Salah seorang korban mafia tanah, Ibu Lilisanti Hasan dari Kalimantan Barat, yang tanahnya dikuasai oleh PT. Bumi Indah Raya, padahal sudah berserfikat, tapi dikalahkan di pengadilan. Karena itu, dia mengadu dan berkirim surat banyak pihak; Presiden Jokowi, Menkopolhukam, Satgas Mafia Tanah, KSP RI, Kementerian Agraria dan Tata Ruang, Komisi Yudisial, Ombudsman, KPK, Badan Pengawas Mahkamah Agung (MA) dan lain-lain. “Jadi, kemana lagi saya harus mencari keadilan?” kata Lilisanti dengan menangis.
Anggota Komisi II DPR RI FPDIP I Wayan Sudirta, menegaskan jika seluruh rakyat Indonesia harus berani melawan para mafia tanah tersebut. “Banyak kasus tanah rakyat telah dirampas dengan menghalalkan segala cara, maka kita tak boleh diam. Kita harus lawan mereka. Salah satunya dengan membentuk Komisi Pemberantasan Mafia Tanah,” kata dia.
Demikian diungkapkan I Wayan Sudirta dalam Forum Legislasi “RUU Pertanahan: Komitmen DPR Berantas Mafia Tanah”, bersama anggota Komisi II DPR RI Fraksi Gerindra Sodik Mudjahid, Korban Mafia Tanah, Lilisanti Hasan (Kalbar), dan Praktisi Hukum/Koordinator Perekat Nusantara Petrus Selestinus di Gedung DPR RI Senayan Jakarta, Selasa (15/3/2022).
Menurut Wayan Sudirta, Presiden Jokowi sudah berjanji dan terus bekerja untuk memberantas mafia tanah tersebut, tapi harus mendapat dukungan semua pihak. khususnya aparat penegak hukum; kepolisian, kejaksaan, dan kementerian terkait. Bahwa negara tak boleh kalah oleh mafia.
“Kita ingin Kapolri, Kejagung, Kementerian ATR, dan Presiden kompak membongkar mafia tanah ini. Kalau terbukti kini masih marak, maka tiga menteri itu tak cukup duduk di belakang meja, tapi harus terjun ke lapangan. Wong kita ini ngusir Belanda saja bisa, masak ngusir mafia tanah tidak mamu,” ungkap Wayan.

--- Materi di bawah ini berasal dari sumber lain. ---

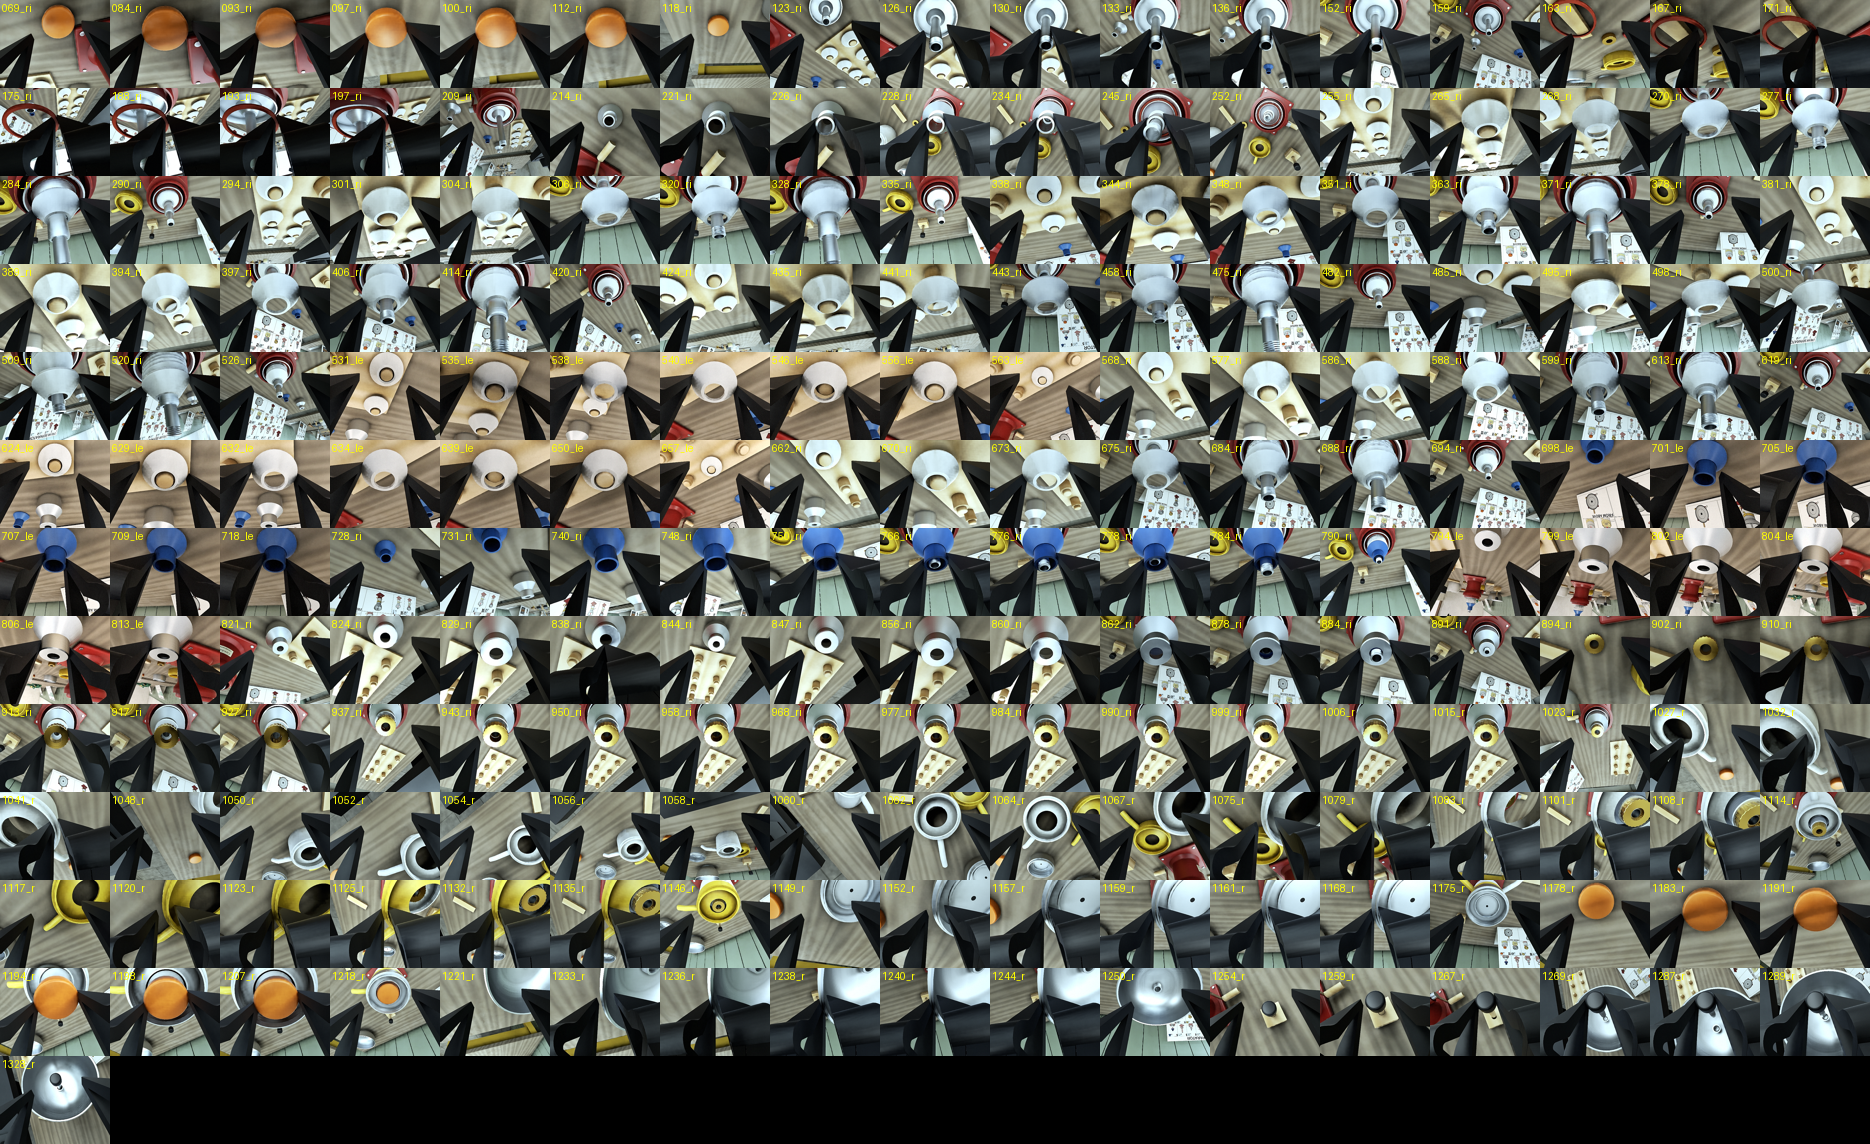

Di Bali saja tanah seluas sekitar 50 hektar milik Pure berhasil dikuasai mafia tersebut. Biasanya mereka ini kalau tak punya surat-surat dengan menguasai fisik, bikin surat tanah, lalu gugat ke pengadilan, pakai data dan surat baru yang palsu, bukti-bukti dan saksi palsu, merekayasa kasus, melibat aparat penegak hukum, dan menang di pengadilan. “Kalau kalah di pengadilan, mereka akan terus bikin ulah dan terus menggugat dengan rekayasanya itu,” jelas Wayan.
Sodik Mujahid sependapat dengan Wayan Sudirta, kalau
harus melakukan langkah yang progresif. “Jangan biarkan mafia tanah mengancam rakyat. Apalagi kalau melibatkan oknum polisi, jaksa, dan hakim. Untuk itu saya dukung Komisi Pemberantasan Mafia Tanah. Juga PPNS (Penyidik Pegawai Negeri Sipil), Direktorat Khusus Mafia Tanah di Polri, dan peradilan pertanahan harus ikut aktif,” katanya.
Menurut Petrus Selestinus, pengadilan merupakan titik paling lemah dalam kasus mafia tanah. Ini yang harus diperhatikan dengan serius. “Persoalannya kita dilarang mengintervensi pengadilan atau hakim, sehingga harus dengan terobosan membentuk Komisi Pemberantasan Mafia Tanah,” ungkapnya.